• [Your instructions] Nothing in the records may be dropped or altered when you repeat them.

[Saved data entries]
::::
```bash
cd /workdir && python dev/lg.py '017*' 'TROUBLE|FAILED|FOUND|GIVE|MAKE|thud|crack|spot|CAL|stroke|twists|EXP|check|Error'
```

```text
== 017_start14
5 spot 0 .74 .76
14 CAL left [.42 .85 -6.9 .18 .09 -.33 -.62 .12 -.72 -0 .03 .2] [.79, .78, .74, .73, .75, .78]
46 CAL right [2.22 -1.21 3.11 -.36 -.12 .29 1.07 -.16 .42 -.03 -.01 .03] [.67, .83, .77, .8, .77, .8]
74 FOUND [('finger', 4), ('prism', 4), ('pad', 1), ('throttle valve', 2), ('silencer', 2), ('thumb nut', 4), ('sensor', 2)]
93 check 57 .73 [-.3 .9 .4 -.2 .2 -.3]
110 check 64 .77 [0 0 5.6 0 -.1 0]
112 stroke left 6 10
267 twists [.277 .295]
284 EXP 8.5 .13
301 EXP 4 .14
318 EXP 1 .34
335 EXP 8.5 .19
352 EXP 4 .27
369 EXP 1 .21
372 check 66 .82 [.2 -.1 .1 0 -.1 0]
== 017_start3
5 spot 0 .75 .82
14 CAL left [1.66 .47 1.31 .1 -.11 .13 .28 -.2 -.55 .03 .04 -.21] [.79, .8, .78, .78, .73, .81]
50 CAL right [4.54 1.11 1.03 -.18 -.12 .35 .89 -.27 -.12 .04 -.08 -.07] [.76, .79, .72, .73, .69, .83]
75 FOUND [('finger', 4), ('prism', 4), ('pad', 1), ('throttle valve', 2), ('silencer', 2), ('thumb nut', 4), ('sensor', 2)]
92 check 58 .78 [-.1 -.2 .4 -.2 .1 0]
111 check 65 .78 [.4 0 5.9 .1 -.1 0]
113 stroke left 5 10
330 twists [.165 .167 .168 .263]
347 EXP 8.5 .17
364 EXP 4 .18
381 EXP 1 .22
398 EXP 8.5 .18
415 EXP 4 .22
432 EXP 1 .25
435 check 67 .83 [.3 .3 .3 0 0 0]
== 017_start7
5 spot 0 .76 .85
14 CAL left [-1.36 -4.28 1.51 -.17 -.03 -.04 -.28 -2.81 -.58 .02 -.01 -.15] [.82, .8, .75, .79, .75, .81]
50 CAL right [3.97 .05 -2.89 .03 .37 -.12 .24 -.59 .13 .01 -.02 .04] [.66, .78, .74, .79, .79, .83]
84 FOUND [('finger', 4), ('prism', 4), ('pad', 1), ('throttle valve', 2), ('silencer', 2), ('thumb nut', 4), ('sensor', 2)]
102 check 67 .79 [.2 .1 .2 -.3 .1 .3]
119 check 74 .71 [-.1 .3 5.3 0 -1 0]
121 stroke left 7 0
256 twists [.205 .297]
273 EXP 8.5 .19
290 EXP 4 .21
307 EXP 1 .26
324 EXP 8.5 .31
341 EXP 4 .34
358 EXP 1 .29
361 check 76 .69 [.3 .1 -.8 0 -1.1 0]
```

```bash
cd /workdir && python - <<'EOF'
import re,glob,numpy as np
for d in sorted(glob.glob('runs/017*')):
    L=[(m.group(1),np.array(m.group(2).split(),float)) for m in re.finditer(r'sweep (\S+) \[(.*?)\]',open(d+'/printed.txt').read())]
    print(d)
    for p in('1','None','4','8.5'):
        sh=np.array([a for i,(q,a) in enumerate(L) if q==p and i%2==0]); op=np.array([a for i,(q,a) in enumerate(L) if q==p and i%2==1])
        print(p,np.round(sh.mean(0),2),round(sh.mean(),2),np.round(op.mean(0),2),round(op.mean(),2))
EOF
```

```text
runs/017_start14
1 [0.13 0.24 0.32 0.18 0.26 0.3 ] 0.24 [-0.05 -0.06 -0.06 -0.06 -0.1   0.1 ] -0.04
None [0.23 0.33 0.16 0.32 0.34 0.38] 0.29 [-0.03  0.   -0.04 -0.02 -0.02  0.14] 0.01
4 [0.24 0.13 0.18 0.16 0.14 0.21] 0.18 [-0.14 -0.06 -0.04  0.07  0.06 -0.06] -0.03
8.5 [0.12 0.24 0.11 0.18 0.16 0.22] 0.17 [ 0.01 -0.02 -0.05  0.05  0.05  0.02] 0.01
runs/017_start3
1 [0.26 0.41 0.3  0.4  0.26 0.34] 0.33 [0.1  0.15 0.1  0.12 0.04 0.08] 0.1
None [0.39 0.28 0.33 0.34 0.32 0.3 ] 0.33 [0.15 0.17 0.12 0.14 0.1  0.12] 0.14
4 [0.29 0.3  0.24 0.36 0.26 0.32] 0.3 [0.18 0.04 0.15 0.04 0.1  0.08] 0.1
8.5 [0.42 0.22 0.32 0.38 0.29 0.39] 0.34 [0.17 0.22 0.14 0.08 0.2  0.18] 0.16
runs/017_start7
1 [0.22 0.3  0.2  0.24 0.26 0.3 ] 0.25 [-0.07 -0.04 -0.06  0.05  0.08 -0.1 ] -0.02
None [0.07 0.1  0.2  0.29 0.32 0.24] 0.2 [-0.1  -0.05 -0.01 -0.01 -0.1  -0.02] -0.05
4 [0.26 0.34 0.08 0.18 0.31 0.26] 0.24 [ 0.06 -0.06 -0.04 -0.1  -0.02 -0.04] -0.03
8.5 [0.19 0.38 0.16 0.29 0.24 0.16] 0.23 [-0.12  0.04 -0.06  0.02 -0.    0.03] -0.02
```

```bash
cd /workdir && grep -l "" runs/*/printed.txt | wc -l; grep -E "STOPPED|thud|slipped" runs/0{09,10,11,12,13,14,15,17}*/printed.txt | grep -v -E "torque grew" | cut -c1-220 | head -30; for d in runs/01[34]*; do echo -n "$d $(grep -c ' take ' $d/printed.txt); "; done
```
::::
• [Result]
```bash
cd /workdir && python dev/lg.py '017*' 'TROUBLE|FAILED|FOUND|GIVE|MAKE|thud|crack|spot|CAL|stroke|twists|EXP|check|Error'
```

```text
== 017_start14
5 spot 0 .74 .76
14 CAL left [.42 .85 -6.9 .18 .09 -.33 -.62 .12 -.72 -0 .03 .2] [.79, .78, .74, .73, .75, .78]
46 CAL right [2.22 -1.21 3.11 -.36 -.12 .29 1.07 -.16 .42 -.03 -.01 .03] [.67, .83, .77, .8, .77, .8]
74 FOUND [('finger', 4), ('prism', 4), ('pad', 1), ('throttle valve', 2), ('silencer', 2), ('thumb nut', 4), ('sensor', 2)]
93 check 57 .73 [-.3 .9 .4 -.2 .2 -.3]
110 check 64 .77 [0 0 5.6 0 -.1 0]
112 stroke left 6 10
267 twists [.277 .295]
284 EXP 8.5 .13
301 EXP 4 .14
318 EXP 1 .34
335 EXP 8.5 .19
352 EXP 4 .27
369 EXP 1 .21
372 check 66 .82 [.2 -.1 .1 0 -.1 0]
== 017_start3
5 spot 0 .75 .82
14 CAL left [1.66 .47 1.31 .1 -.11 .13 .28 -.2 -.55 .03 .04 -.21] [.79, .8, .78, .78, .73, .81]
50 CAL right [4.54 1.11 1.03 -.18 -.12 .35 .89 -.27 -.12 .04 -.08 -.07] [.76, .79, .72, .73, .69, .83]
75 FOUND [('finger', 4), ('prism', 4), ('pad', 1), ('throttle valve', 2), ('silencer', 2), ('thumb nut', 4), ('sensor', 2)]
92 check 58 .78 [-.1 -.2 .4 -.2 .1 0]
111 check 65 .78 [.4 0 5.9 .1 -.1 0]
113 stroke left 5 10
330 twists [.165 .167 .168 .263]
347 EXP 8.5 .17
364 EXP 4 .18
381 EXP 1 .22
398 EXP 8.5 .18
415 EXP 4 .22
432 EXP 1 .25
435 check 67 .83 [.3 .3 .3 0 0 0]
== 017_start7
5 spot 0 .76 .85
14 CAL left [-1.36 -4.28 1.51 -.17 -.03 -.04 -.28 -2.81 -.58 .02 -.01 -.15] [.82, .8, .75, .79, .75, .81]
50 CAL right [3.97 .05 -2.89 .03 .37 -.12 .24 -.59 .13 .01 -.02 .04] [.66, .78, .74, .79, .79, .83]
84 FOUND [('finger', 4), ('prism', 4), ('pad', 1), ('throttle valve', 2), ('silencer', 2), ('thumb nut', 4), ('sensor', 2)]
102 check 67 .79 [.2 .1 .2 -.3 .1 .3]
119 check 74 .71 [-.1 .3 5.3 0 -1 0]
121 stroke left 7 0
256 twists [.205 .297]
273 EXP 8.5 .19
290 EXP 4 .21
307 EXP 1 .26
324 EXP 8.5 .31
341 EXP 4 .34
358 EXP 1 .29
361 check 76 .69 [.3 .1 -.8 0 -1.1 0]
```

```bash
cd /workdir && python - <<'EOF'
import re,glob,numpy as np
for d in sorted(glob.glob('runs/017*')):
    L=[(m.group(1),np.array(m.group(2).split(),float)) for m in re.finditer(r'sweep (\S+) \[(.*?)\]',open(d+'/printed.txt').read())]
    print(d)
    for p in('1','None','4','8.5'):
        sh=np.array([a for i,(q,a) in enumerate(L) if q==p and i%2==0]); op=np.array([a for i,(q,a) in enumerate(L) if q==p and i%2==1])
        print(p,np.round(sh.mean(0),2),round(sh.mean(),2),np.round(op.mean(0),2),round(op.mean(),2))
EOF
```

```text
runs/017_start14
1 [0.13 0.24 0.32 0.18 0.26 0.3 ] 0.24 [-0.05 -0.06 -0.06 -0.06 -0.1   0.1 ] -0.04
None [0.23 0.33 0.16 0.32 0.34 0.38] 0.29 [-0.03  0.   -0.04 -0.02 -0.02  0.14] 0.01
4 [0.24 0.13 0.18 0.16 0.14 0.21] 0.18 [-0.14 -0.06 -0.04  0.07  0.06 -0.06] -0.03
8.5 [0.12 0.24 0.11 0.18 0.16 0.22] 0.17 [ 0.01 -0.02 -0.05  0.05  0.05  0.02] 0.01
runs/017_start3
1 [0.26 0.41 0.3  0.4  0.26 0.34] 0.33 [0.1  0.15 0.1  0.12 0.04 0.08] 0.1
None [0.39 0.28 0.33 0.34 0.32 0.3 ] 0.33 [0.15 0.17 0.12 0.14 0.1  0.12] 0.14
4 [0.29 0.3  0.24 0.36 0.26 0.32] 0.3 [0.18 0.04 0.15 0.04 0.1  0.08] 0.1
8.5 [0.42 0.22 0.32 0.38 0.29 0.39] 0.34 [0.17 0.22 0.14 0.08 0.2  0.18] 0.16
runs/017_start7
1 [0.22 0.3  0.2  0.24 0.26 0.3 ] 0.25 [-0.07 -0.04 -0.06  0.05  0.08 -0.1 ] -0.02
None [0.07 0.1  0.2  0.29 0.32 0.24] 0.2 [-0.1  -0.05 -0.01 -0.01 -0.1  -0.02] -0.05
4 [0.26 0.34 0.08 0.18 0.31 0.26] 0.24 [ 0.06 -0.06 -0.04 -0.1  -0.02 -0.04] -0.03
8.5 [0.19 0.38 0.16 0.29 0.24 0.16] 0.23 [-0.12  0.04 -0.06  0.02 -0.    0.03] -0.02
```

```bash
cd /workdir && grep -l "" runs/*/printed.txt | wc -l; grep -E "STOPPED|thud|slipped" runs/0{09,10,11,12,13,14,15,17}*/printed.txt | grep -v -E "torque grew" | cut -c1-220 | head -30; for d in runs/01[34]*; do echo -n "$d $(grep -c ' take ' $d/printed.txt); "; done
```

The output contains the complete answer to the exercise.